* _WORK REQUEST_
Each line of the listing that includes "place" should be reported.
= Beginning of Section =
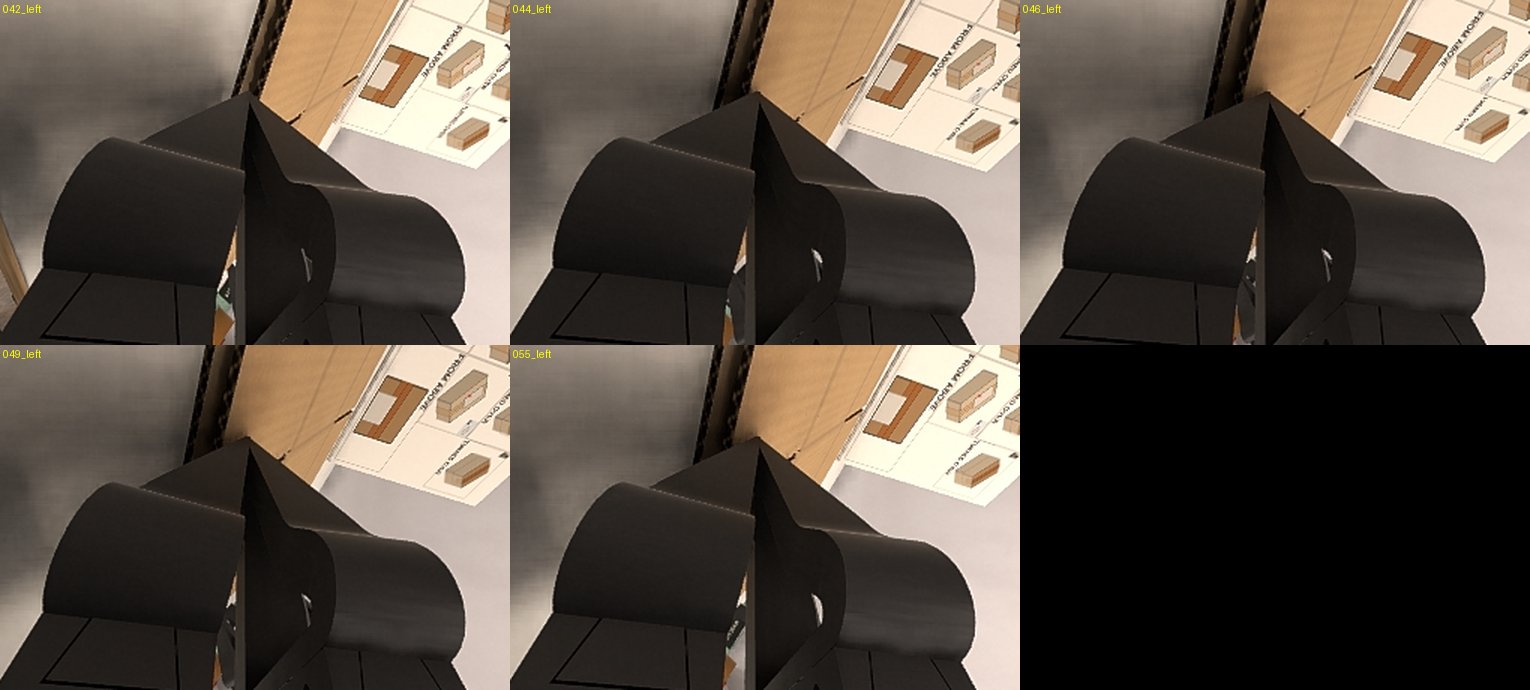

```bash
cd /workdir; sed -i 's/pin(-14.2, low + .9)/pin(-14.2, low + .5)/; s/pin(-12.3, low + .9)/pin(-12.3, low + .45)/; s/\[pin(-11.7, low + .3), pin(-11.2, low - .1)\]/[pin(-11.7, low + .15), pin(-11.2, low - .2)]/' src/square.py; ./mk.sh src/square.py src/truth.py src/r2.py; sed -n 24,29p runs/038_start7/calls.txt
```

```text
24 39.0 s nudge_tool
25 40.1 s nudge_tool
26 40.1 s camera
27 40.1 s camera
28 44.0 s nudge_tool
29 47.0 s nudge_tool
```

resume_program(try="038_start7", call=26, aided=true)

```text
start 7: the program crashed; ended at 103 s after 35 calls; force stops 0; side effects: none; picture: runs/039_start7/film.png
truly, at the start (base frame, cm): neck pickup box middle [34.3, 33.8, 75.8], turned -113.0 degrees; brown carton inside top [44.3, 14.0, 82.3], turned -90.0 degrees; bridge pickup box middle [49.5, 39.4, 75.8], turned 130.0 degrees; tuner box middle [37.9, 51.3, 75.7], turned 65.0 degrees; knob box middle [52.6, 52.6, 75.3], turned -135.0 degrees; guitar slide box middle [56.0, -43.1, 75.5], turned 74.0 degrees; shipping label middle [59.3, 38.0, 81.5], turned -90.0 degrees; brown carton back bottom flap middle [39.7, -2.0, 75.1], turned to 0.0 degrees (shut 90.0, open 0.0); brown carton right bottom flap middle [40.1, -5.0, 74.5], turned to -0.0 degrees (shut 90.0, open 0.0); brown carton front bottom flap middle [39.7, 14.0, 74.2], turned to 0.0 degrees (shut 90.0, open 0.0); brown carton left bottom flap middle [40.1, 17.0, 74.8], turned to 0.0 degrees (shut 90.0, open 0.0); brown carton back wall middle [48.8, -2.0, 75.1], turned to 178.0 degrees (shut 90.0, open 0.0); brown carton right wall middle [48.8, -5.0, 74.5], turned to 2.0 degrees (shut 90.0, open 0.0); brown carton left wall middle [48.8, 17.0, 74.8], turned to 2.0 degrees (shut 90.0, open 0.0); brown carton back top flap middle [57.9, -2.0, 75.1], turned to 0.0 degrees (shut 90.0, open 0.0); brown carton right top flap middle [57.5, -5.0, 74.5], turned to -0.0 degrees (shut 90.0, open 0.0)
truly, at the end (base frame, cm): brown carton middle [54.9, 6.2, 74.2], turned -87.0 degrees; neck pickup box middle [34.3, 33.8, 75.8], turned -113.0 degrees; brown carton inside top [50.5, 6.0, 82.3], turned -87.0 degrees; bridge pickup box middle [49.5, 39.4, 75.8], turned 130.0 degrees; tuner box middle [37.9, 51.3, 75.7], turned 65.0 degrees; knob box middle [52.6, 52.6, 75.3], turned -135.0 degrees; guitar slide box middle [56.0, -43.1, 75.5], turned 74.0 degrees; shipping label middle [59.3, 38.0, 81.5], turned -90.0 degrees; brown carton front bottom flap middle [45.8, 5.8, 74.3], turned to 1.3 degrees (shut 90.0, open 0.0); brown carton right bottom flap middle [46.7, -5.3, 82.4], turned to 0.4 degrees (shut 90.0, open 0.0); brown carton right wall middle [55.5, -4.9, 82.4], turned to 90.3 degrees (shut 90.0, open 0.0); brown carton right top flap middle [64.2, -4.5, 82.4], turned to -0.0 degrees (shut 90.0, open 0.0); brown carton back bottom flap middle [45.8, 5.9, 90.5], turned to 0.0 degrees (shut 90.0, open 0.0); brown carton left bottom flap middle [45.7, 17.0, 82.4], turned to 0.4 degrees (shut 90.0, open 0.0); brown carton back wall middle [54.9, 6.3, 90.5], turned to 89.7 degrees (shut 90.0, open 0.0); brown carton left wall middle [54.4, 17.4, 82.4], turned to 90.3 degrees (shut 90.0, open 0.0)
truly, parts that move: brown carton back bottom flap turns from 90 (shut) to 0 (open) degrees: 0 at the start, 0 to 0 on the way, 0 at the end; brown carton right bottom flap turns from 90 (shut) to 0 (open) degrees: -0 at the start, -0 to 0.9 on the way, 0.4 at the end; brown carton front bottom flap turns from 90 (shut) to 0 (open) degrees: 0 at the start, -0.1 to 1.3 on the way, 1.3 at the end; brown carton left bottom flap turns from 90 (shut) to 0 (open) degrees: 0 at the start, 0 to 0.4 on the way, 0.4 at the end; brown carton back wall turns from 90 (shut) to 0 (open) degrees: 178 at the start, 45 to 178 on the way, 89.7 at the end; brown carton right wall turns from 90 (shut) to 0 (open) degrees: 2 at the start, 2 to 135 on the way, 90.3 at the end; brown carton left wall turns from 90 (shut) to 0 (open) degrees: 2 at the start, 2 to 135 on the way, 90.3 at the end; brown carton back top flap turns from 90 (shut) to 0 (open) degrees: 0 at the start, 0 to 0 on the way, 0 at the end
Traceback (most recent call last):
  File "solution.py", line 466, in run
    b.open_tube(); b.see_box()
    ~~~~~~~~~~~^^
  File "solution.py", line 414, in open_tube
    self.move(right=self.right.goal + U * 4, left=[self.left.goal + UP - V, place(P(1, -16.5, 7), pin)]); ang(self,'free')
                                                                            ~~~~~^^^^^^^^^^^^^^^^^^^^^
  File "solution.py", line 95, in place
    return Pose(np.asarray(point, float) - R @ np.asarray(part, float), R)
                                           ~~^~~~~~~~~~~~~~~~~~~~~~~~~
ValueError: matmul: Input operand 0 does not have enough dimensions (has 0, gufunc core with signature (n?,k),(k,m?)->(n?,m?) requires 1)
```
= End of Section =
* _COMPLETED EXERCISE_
    self.move(right=self.right.goal + U * 4, left=[self.left.goal + UP - V, place(P(1, -16.5, 7), pin)]); ang(self,'free')
  File "solution.py", line 95, in place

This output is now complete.